Он не шутил больше. Не обещал. Но одна эта фраза стоила больше, чем самые пылкие признания.
И я смирилась со всеми его странностями и недомолвками, как раньше смирилась с его репутацией.
Разве не высшая ценность в том, что бы принимать человека таким, каким он есть?
* * *
Утро. Раннее-раннее, только птички поют. Этакая благодать. Я сидела в ванной комнате и остервенело комкала платочек.
Плюс — минус. Минус — плюс. Ну и что теперь делать? Как глупо, как безнадежно и безответственно глупо! Попасться, как пансионерка католической школы!
В принципе, ничего необычного не случилось, ведь мой организм никогда не напоминал часы, а в последнее-то время, благодаря расшатанным нервам, и вовсе выкидывал коленца. В общем, мой врач, говорил, что так бывает. Поэтому забеспокоилась я только тогда, когда пошла четвертая неделя задержки.
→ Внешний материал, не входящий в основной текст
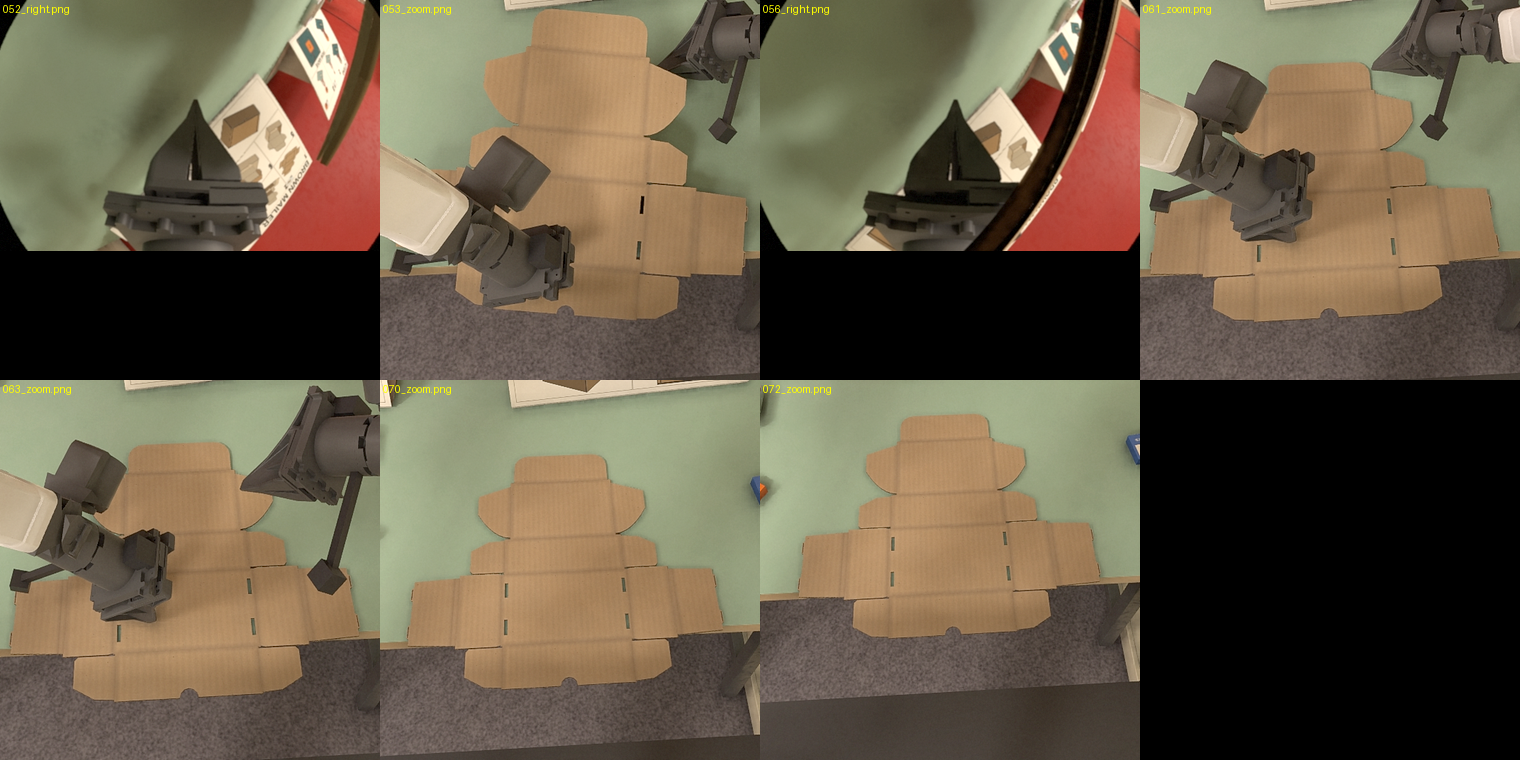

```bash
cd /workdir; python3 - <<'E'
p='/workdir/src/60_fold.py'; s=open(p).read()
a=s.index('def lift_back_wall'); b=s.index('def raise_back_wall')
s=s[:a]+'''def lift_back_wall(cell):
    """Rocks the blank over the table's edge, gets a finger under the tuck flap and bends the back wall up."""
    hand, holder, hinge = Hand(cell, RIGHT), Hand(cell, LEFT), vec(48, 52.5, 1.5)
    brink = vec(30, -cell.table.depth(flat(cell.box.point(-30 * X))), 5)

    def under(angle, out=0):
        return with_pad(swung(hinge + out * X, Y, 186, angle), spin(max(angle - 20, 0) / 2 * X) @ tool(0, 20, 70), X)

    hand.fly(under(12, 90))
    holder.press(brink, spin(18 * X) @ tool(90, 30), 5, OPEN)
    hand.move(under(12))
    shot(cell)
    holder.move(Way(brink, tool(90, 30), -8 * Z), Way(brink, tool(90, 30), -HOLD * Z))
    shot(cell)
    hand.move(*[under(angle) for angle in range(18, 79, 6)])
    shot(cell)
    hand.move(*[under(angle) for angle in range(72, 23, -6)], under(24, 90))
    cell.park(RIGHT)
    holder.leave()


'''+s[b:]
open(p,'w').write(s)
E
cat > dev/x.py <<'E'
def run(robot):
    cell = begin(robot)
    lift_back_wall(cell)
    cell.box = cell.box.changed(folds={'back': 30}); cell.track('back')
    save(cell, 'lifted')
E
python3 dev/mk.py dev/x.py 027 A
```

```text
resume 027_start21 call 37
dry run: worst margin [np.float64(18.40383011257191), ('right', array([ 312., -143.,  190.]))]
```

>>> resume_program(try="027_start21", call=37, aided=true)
И вот результат. Что теперь делать?!
Мало по малу мне удалось выровнять пульс, в звенящую пустотой голову проникла мыслишка, что я сижу здесь уже довольно долго. Я вернулась в постель.
— Делиз? Что-то случилось? — Жермен поднял голову от подушки, сегодня он был у меня.
Его манера просыпаться внезапно и сразу сейчас заставила меня вздрогнуть.
— Нет, ничего. Спи, еще рано.
Дальнейшие несколько дней стали серьезным испытанием. Как скрыть очевидное от всегда чуткого к малейшим переменам Жермена?
— Делиз, с тобой все в порядке? — он смотрел на меня чересчур пристально.
— Да. А что?
— Ничего, — ответ получился не менее натянутым, — Ты ничего не хочешь рассказать?
— Нет.
В горле застрял кусок льда, но я умудрилась сказать это совершенно небрежно. Прежде, чем вываливать на него эту новость, надо было разобраться самой.
Жермен не стал настаивать, у него кружилась голова, и ломило виски.
Через неделю он уехал. Я сидела одна и обгрызала ногти, как в ранней тревожной юности. Я не знала, хочу ли я сама этого. Но главное, я прекрасно помнила, насколько серьезно Жермен относится к детям, и могла представить себе его реакцию на подобное известие. Точнее совсем не могла, только знала, что он вряд ли будет в восторге.